Assistant Manager @ Reliance Communicati
759 Points
Joined July 2008
1. Joe, Mike and Tony are the directors of Singing Stars Ltd, a company formed and
incorporated in 2010 to carry on a music recording business. Joe, Mike and Tony
each own 15% of the company’s shares with the nominal value of Rs1.00 a share.
The remaining shares are owned by 5 other shareholders who each have an 11%
holding. The company has only one class of shares and there is a provision in the
company’s articles dis-applying the statutory pre-emption rights contained in the Companies Act .
In recent months the other shareholders have grown increasingly dissatisfied with
Joe and Mike and their apparent lack of interest in the company. Tony has also
become increasingly frustrated with the situation and so is very interested when he is
approached by 4 of the other shareholders to ask his opinion about voting Joe and
Mike from the board.
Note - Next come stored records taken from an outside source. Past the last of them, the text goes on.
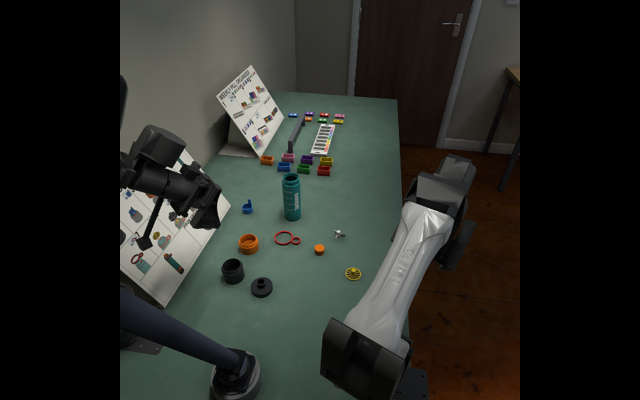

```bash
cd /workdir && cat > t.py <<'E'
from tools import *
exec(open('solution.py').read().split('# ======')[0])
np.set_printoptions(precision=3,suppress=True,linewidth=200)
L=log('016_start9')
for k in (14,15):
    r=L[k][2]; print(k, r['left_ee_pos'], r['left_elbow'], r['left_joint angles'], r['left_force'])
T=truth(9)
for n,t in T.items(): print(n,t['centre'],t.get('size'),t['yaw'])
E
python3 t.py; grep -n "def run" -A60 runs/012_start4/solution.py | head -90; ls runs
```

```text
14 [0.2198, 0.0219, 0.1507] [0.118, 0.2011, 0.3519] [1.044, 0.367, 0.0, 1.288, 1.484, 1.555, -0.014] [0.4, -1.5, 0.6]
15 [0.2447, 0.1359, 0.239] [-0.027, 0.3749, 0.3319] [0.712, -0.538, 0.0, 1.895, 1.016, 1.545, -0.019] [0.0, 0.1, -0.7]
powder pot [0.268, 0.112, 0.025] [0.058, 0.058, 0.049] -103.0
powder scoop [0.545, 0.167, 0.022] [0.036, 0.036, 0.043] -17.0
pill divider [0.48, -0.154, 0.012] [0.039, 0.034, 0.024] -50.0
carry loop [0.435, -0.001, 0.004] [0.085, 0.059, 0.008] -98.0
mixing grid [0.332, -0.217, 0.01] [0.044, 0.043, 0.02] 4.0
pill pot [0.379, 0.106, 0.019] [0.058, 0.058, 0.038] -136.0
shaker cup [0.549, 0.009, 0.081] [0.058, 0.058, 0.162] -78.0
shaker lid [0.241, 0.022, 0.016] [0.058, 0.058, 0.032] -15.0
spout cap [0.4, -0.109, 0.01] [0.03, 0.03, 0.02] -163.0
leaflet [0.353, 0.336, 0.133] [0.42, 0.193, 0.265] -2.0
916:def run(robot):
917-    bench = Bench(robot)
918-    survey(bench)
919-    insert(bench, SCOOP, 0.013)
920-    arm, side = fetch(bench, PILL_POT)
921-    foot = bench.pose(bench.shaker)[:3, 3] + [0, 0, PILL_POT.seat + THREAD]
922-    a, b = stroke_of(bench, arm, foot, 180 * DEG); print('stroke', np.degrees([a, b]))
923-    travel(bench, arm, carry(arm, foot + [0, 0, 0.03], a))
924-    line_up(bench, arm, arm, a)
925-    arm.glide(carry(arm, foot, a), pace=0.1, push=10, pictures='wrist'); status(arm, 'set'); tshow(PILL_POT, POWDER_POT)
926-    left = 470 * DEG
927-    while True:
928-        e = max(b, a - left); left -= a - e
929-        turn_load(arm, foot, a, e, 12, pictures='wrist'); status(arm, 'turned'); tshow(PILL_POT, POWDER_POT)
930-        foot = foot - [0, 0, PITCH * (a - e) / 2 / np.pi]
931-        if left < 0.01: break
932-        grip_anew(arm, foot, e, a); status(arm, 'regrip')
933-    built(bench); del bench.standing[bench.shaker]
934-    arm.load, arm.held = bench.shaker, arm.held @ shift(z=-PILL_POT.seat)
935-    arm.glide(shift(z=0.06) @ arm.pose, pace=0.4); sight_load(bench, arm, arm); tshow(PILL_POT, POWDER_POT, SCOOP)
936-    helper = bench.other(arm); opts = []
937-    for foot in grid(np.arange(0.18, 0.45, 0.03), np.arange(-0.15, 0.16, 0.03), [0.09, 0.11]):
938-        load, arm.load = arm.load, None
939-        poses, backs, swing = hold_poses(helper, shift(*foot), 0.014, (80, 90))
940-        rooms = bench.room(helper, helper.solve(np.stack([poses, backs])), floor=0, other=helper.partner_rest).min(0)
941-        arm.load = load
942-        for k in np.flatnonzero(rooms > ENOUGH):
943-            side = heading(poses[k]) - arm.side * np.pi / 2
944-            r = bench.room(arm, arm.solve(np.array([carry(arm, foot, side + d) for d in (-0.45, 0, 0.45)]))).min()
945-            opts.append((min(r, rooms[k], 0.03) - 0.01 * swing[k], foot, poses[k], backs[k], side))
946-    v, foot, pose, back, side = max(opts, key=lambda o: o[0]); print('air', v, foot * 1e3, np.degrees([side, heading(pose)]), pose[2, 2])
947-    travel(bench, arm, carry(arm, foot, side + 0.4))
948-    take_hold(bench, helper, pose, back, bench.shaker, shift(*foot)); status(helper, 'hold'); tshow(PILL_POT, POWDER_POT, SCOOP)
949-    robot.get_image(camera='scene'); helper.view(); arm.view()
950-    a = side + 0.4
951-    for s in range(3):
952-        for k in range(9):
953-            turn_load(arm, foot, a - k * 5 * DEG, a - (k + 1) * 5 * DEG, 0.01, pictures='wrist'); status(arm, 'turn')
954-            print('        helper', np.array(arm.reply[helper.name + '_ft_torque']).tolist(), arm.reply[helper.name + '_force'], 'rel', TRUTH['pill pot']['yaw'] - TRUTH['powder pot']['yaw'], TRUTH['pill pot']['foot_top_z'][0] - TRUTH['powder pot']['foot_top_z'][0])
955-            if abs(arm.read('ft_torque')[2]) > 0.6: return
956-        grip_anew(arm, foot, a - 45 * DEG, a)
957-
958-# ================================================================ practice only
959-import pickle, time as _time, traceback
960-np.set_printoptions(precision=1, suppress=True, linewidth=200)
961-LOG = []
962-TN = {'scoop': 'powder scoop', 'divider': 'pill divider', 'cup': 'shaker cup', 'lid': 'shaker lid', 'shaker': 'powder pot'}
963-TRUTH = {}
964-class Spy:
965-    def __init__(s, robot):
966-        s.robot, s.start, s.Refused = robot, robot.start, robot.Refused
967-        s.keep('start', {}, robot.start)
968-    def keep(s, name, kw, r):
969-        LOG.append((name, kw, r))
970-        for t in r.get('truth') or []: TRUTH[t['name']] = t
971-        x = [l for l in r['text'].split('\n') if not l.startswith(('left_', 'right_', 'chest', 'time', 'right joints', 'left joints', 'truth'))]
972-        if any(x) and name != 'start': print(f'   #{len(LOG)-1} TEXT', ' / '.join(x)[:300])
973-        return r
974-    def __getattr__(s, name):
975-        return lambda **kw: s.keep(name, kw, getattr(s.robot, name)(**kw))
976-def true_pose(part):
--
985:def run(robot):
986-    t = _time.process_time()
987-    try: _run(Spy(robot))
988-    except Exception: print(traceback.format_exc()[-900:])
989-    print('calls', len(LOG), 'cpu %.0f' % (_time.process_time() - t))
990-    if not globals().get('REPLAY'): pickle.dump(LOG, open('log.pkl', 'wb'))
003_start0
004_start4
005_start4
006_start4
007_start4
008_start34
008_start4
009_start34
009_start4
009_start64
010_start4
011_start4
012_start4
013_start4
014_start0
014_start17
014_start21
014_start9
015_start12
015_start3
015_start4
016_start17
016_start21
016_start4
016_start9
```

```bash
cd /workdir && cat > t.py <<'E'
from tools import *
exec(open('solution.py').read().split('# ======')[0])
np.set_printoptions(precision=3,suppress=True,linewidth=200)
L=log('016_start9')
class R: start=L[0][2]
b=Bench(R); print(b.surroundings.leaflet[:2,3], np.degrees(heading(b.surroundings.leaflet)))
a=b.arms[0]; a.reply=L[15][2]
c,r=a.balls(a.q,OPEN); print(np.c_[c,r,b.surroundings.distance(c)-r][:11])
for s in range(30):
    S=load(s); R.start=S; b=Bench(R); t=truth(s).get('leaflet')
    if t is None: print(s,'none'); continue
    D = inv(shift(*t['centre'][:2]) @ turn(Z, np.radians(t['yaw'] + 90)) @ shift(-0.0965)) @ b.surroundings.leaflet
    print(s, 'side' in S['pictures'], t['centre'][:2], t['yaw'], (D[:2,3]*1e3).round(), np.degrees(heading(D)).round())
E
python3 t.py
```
However Joe and Mike are told of the plot by Luke, the other
fifth shareholder, who offers to support them with his 11% of the vote and later to
help them secure a number of lucrative contracts, providing there is “something in it
for me.”
Joe and Mike suggest the following:
(a) That they issue sufficient Rs 1 shares to Luke to raise his stake to 40% to allow them to
defeat the resolution for the removal of Joe and Mike from the board.
(b) After this they will pass resolutions to remove Tony from the board and to replace him
with Luke.
(c) As an added incentive the shares will be issued to Luke for 60p each to allow for a tidy
profit.
(d) Luke has suggested that the company might accept some land which he owns as
payment for the shares.
ADVISE Tony on the legality of each of the proposed actions.